Ponad 400 tysięcy złotych poszło z dymem
Pięć zarzutów usłyszał łącznie 28-letni mężczyzna, który miał podpalić m.in. stodołę w miejscowości Gniewomirowice (pow. legnicki, woj. dolnośląskie). Straty oszacowano na ponad 400 tys. złotych.
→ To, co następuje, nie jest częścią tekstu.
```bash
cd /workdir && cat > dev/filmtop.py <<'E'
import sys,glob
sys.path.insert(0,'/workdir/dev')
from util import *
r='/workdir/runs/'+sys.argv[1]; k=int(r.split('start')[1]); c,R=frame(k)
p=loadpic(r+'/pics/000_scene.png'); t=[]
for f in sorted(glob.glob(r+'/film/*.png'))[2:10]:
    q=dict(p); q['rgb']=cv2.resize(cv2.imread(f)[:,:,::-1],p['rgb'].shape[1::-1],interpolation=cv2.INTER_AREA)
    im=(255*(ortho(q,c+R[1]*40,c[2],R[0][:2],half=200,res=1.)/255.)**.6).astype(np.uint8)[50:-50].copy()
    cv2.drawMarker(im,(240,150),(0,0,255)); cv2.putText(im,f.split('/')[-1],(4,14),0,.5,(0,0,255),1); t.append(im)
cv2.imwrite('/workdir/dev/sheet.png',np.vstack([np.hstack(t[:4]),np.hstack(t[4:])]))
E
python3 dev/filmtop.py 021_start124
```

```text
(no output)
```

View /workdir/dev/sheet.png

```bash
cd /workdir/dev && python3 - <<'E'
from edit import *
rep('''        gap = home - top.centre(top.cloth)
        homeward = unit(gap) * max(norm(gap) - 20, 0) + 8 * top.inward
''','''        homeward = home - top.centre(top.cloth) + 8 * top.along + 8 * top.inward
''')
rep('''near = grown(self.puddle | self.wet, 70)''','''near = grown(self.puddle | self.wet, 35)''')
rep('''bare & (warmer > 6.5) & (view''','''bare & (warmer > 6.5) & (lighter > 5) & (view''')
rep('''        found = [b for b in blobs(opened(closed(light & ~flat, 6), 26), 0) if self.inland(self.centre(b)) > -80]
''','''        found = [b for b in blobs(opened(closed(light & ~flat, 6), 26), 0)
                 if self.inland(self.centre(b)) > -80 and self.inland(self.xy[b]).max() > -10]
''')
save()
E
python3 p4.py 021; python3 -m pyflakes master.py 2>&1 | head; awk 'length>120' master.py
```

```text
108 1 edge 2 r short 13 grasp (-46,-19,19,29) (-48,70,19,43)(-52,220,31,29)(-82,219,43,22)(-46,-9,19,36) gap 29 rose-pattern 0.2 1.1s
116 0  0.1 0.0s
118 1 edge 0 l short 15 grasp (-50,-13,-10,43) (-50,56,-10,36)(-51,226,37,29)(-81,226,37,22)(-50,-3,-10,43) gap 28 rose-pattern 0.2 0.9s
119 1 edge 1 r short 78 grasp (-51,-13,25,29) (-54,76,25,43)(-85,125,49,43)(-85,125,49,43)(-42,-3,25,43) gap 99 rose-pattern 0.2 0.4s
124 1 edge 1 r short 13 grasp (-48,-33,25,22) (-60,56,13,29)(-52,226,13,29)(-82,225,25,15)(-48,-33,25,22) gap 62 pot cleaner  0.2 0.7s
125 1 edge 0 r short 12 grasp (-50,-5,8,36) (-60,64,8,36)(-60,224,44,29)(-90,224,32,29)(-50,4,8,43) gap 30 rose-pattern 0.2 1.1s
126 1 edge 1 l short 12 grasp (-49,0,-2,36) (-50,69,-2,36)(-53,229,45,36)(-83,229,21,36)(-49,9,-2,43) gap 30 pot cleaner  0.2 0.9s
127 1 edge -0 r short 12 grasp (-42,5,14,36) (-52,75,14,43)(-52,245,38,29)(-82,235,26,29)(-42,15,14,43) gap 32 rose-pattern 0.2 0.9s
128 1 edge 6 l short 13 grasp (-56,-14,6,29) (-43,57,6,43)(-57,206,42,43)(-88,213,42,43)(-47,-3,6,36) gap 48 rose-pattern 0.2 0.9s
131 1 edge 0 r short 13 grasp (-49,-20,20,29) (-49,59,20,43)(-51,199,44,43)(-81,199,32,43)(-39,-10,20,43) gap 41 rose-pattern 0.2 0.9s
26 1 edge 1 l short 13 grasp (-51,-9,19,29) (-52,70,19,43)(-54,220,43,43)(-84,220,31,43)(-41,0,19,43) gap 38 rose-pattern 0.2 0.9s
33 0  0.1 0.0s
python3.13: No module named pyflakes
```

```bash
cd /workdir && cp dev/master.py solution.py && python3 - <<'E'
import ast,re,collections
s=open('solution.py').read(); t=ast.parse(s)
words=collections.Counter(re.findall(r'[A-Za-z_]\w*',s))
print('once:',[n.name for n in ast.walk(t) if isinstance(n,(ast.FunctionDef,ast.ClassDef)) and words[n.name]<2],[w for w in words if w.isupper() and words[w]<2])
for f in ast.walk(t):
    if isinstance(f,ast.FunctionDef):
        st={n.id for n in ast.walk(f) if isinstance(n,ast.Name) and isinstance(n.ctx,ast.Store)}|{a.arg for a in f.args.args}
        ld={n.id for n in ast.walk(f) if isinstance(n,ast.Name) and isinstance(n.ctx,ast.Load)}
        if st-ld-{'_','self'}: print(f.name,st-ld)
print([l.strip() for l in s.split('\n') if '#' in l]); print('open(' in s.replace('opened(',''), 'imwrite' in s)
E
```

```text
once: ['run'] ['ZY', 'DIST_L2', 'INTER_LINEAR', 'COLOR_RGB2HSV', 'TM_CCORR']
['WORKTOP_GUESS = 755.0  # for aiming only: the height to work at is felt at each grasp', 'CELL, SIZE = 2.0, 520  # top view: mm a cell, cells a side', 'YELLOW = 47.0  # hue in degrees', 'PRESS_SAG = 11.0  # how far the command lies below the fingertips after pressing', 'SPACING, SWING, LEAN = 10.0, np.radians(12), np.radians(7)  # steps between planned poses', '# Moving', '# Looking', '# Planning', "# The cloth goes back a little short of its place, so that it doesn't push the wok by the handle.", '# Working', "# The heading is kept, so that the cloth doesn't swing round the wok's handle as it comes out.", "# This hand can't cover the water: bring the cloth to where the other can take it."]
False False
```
Zgłoszenie o pożarze w domu wielorodzinnym wpłynęło do Komisariatu Policji w Chojnowie i na miejsce bezzwłocznie udał się patrol. Okazało się, że sprawca po oblaniu substancją łatwopalną podpalił drzwi wejściowe do jednego z mieszkań.
Podpalacz grasuje po gminie. Płoną stogi
- Podejrzenia o podpaleniu od razu padły na 28-latka. Po chwili był już w rękach chojnowskich policjantów. Mieszkaniec gminy Miłkowice podczas zatrzymania był kompletnie pijany. Przeprowadzone badanie alkomatem wykazało u niego blisko 3 promila alkoholu w wydychanym powietrzu - opisuje mł. asp. Jagoda Ekiert, oficer prasowy Komendy Miejskiej Policji w Legnicy.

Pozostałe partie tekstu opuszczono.